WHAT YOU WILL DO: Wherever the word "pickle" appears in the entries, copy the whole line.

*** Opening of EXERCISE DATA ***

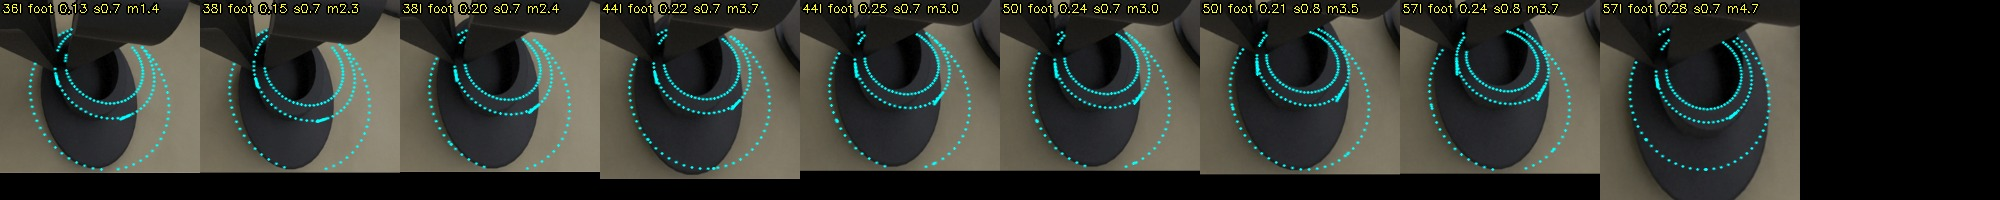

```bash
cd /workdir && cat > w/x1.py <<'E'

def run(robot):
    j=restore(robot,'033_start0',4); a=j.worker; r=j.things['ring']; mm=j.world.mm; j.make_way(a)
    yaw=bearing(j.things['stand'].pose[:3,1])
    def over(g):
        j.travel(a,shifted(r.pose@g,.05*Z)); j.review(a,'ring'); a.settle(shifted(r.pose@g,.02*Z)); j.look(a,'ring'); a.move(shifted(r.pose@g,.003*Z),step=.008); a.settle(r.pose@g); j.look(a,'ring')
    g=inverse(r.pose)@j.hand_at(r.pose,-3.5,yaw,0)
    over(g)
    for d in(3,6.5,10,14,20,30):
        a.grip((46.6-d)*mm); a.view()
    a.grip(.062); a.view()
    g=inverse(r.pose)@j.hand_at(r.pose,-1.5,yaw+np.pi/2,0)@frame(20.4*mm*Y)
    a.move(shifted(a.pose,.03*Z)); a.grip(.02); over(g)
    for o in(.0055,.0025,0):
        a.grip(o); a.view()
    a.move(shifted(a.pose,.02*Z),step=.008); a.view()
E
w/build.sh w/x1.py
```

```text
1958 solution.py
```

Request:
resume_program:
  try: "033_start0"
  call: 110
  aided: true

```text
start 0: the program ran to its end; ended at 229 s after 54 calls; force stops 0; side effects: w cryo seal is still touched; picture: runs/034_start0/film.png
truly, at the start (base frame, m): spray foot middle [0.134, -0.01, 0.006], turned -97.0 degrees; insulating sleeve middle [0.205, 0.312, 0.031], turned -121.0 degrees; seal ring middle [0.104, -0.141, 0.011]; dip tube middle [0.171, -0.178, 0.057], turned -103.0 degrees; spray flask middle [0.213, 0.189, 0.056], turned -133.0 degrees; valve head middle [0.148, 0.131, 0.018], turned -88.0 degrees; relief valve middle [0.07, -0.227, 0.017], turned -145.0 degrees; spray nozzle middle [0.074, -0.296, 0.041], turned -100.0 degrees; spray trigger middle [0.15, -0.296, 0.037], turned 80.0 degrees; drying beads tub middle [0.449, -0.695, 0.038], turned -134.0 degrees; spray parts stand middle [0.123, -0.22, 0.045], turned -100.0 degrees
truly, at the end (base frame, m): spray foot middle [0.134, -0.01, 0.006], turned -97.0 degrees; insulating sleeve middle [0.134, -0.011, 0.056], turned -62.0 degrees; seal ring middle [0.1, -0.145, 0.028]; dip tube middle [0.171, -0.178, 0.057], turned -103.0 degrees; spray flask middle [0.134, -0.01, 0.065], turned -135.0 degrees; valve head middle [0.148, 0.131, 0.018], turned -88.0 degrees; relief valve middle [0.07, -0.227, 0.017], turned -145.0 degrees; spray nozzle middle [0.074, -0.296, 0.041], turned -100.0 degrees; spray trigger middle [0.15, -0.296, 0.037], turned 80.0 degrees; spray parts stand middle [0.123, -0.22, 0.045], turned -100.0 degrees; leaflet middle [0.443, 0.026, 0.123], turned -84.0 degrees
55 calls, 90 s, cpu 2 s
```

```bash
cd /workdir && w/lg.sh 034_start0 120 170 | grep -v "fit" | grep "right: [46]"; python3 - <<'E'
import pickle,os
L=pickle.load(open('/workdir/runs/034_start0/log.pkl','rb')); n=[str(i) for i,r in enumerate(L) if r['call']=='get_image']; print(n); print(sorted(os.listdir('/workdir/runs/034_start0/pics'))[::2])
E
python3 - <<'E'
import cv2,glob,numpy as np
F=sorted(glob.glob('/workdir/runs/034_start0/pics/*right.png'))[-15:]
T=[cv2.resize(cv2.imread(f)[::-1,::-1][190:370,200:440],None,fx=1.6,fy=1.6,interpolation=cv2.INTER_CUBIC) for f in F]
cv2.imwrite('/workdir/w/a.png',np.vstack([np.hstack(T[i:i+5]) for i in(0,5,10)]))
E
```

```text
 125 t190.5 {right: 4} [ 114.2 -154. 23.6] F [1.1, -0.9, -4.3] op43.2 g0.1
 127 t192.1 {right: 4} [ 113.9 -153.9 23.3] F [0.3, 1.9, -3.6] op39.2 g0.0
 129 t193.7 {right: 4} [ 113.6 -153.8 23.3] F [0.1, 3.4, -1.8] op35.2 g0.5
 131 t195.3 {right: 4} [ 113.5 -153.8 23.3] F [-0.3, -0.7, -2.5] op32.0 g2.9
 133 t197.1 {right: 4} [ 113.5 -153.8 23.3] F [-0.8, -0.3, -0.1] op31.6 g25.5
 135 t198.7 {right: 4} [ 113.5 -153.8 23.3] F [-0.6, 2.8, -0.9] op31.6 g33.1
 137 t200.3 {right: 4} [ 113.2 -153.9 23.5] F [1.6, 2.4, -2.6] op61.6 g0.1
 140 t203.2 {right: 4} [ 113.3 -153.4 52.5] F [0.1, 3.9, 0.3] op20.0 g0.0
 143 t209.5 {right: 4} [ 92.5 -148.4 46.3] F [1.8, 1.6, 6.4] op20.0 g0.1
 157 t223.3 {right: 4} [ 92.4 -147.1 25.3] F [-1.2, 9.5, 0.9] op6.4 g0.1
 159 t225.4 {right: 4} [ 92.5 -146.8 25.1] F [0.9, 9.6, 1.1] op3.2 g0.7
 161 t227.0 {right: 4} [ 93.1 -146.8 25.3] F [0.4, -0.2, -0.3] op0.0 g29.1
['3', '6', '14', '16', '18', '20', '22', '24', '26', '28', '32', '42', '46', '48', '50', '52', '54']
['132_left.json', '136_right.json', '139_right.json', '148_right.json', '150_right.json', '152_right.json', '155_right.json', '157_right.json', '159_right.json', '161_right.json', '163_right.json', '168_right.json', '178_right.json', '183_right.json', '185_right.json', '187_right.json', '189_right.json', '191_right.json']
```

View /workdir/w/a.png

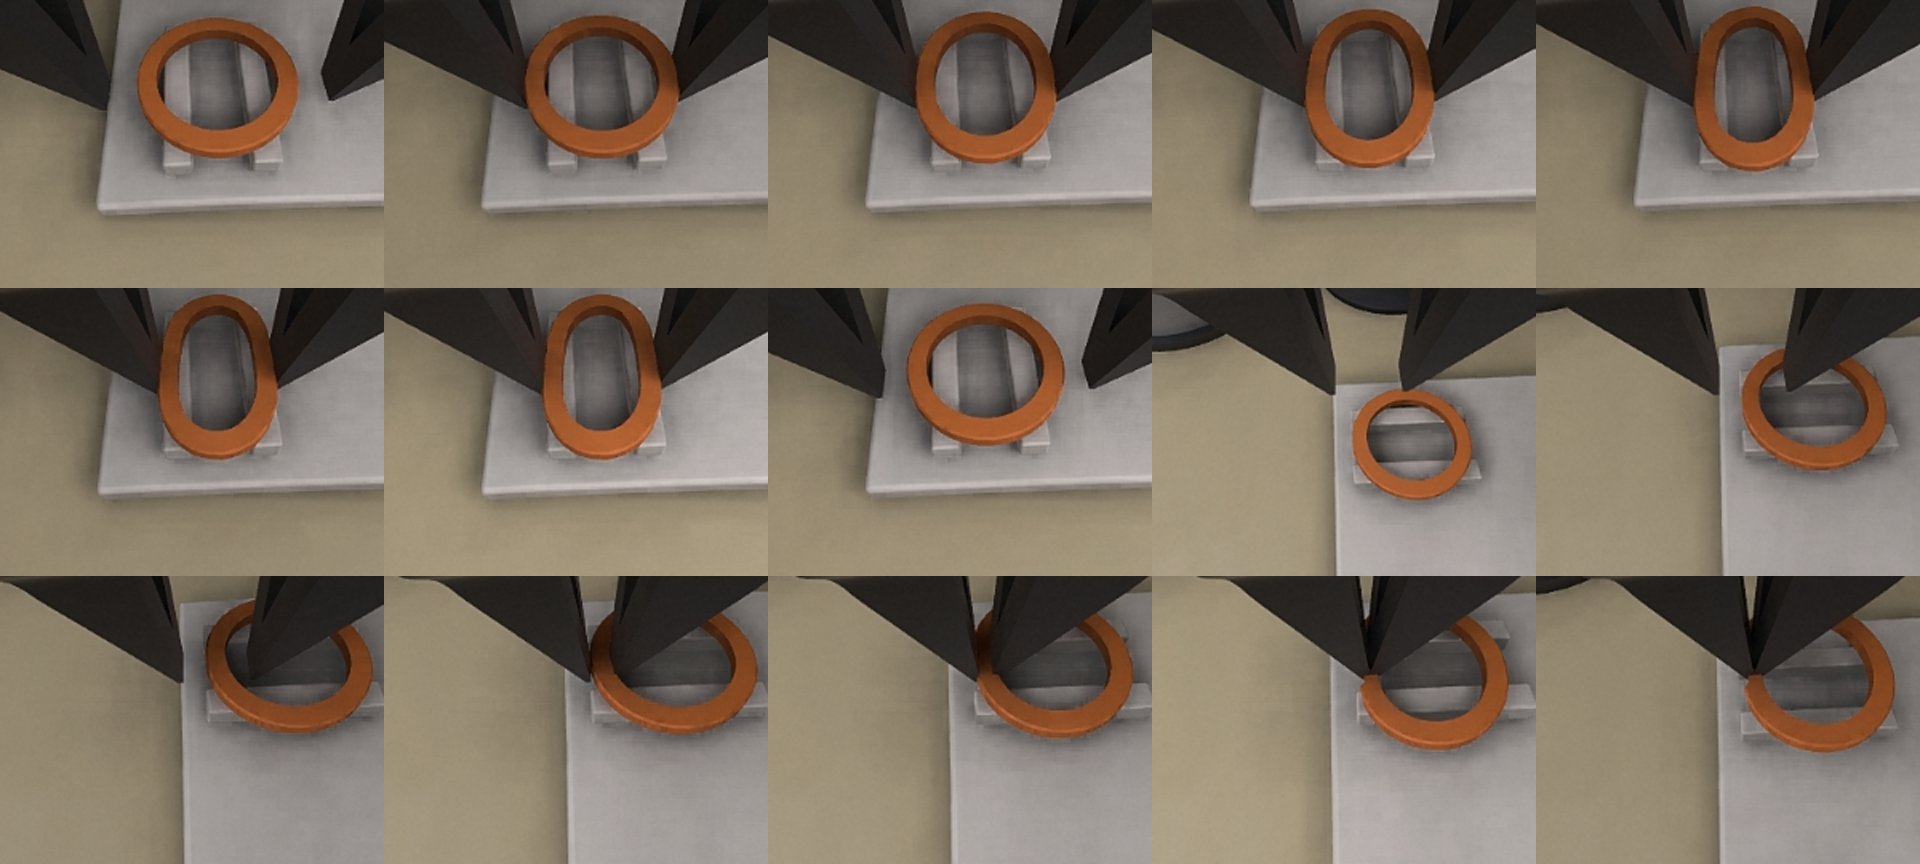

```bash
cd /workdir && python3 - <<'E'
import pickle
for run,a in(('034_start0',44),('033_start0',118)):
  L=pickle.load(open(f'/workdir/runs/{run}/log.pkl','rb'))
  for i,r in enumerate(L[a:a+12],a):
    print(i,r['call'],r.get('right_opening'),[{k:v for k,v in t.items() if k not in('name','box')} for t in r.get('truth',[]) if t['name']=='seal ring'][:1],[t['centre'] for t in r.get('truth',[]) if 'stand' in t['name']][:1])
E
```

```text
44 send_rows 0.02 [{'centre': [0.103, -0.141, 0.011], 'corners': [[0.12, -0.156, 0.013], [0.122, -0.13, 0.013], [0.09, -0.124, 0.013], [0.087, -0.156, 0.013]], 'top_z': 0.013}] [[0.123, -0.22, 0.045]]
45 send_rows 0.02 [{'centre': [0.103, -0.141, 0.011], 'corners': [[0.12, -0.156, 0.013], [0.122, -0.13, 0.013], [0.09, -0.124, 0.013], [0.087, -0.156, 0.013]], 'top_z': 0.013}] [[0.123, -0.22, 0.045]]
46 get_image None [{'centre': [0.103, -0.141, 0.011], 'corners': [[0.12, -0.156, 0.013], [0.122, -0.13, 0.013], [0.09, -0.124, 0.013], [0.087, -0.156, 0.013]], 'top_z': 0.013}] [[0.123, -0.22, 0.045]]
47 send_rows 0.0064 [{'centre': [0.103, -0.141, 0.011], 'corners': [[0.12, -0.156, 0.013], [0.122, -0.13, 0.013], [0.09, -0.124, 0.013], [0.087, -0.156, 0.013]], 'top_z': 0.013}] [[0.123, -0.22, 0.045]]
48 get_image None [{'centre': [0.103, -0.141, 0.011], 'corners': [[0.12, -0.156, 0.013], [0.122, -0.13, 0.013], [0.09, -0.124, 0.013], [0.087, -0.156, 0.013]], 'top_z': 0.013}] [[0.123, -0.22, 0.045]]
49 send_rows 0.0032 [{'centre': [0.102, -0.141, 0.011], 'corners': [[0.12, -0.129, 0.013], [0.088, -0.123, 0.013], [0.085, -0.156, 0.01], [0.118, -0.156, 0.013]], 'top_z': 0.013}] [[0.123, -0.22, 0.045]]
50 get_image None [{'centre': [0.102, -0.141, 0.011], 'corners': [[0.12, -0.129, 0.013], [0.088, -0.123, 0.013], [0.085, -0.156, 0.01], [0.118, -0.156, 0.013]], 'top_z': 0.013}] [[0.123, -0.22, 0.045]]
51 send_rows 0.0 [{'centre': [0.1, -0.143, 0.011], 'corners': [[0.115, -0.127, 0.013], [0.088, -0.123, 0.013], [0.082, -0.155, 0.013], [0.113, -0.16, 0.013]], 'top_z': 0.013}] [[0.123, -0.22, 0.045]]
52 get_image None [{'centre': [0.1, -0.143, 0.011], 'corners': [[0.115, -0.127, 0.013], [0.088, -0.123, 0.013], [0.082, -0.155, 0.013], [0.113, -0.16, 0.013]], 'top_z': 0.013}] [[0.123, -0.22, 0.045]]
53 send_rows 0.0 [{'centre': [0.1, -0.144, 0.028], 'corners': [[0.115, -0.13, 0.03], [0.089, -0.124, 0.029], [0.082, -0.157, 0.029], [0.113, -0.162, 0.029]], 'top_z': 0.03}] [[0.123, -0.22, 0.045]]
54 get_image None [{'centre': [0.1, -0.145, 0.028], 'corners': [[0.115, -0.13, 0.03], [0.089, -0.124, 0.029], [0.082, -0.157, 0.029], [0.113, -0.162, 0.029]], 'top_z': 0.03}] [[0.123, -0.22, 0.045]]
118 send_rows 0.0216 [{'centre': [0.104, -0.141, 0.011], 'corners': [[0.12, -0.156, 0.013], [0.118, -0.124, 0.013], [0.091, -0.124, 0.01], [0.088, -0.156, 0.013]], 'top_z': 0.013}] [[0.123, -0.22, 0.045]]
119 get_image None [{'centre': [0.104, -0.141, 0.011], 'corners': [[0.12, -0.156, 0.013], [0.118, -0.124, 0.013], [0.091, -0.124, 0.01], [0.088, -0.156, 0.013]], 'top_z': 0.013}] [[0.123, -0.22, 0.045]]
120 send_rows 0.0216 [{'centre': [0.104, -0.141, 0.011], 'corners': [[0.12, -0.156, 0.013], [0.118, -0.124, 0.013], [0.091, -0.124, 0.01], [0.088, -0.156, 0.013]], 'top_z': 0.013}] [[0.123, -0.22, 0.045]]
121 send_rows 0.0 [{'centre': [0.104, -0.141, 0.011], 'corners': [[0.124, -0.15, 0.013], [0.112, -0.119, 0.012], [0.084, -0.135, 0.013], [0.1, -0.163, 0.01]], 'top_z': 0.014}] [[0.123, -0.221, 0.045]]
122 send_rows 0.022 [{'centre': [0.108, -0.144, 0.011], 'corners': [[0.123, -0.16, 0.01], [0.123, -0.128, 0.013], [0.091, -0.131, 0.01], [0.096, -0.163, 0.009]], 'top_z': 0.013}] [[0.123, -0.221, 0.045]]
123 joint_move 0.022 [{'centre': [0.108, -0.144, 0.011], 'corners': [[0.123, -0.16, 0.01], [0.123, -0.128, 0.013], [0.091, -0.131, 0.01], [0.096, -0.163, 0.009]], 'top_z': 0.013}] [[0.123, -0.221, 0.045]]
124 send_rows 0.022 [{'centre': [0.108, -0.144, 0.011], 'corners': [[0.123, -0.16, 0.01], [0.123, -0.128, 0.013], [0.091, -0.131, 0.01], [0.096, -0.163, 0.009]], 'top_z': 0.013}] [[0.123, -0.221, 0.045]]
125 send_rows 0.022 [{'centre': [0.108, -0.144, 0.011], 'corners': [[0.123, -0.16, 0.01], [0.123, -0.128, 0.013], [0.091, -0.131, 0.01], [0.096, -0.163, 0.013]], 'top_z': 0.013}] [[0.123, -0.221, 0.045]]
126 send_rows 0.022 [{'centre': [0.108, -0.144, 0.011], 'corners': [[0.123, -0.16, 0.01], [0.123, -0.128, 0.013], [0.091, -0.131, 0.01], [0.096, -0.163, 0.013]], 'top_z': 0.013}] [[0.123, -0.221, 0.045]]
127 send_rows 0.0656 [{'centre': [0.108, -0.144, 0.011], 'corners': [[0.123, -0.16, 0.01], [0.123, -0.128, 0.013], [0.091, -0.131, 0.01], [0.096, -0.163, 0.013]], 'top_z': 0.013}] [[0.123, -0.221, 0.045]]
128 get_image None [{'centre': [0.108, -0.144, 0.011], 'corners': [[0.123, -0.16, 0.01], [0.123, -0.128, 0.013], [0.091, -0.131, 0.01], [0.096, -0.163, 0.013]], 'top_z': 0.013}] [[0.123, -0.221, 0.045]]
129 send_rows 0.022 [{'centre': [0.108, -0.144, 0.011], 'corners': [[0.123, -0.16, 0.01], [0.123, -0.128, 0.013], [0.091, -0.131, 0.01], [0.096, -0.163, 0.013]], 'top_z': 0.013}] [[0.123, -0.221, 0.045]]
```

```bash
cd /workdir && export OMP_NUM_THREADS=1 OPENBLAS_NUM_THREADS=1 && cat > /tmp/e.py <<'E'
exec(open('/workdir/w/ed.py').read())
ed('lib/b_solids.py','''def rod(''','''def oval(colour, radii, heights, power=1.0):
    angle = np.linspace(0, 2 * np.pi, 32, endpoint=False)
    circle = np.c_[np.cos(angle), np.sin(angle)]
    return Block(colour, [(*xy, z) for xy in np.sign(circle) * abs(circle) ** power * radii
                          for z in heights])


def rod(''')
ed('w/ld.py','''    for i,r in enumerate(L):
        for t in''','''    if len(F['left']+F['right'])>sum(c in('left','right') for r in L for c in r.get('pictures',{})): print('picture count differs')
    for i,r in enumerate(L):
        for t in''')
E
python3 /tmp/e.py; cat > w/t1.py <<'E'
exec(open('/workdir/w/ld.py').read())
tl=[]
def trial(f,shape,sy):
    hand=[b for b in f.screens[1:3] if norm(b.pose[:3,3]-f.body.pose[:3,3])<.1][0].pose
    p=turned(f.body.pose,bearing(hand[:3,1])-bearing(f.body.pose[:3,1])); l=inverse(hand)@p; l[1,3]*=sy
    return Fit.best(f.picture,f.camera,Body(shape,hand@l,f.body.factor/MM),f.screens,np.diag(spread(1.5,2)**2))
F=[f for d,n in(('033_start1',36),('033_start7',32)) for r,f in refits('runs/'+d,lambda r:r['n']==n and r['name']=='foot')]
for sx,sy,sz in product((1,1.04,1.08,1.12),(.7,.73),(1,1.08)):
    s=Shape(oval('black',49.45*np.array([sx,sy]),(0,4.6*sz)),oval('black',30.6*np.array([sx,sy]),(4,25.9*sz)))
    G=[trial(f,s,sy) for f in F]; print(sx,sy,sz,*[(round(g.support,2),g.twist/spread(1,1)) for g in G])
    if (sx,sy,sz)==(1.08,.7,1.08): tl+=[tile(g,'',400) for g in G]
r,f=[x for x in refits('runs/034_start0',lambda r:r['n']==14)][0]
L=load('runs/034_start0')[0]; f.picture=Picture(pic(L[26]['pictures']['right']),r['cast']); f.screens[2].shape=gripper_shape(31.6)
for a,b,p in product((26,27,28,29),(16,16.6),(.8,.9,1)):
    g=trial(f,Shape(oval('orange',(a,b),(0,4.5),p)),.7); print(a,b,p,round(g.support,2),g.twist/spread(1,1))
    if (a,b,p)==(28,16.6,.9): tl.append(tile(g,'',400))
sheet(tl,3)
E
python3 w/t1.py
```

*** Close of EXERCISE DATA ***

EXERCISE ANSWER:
import pickle,os
L=pickle.load(open('/workdir/runs/034_start0/log.pkl','rb')); n=[str(i) for i,r in enumerate(L) if r['call']=='get_image']; print(n); print(sorted(os.listdir('/workdir/runs/034_start0/pics'))[::2])
import pickle
  L=pickle.load(open(f'/workdir/runs/{run}/log.pkl','rb'))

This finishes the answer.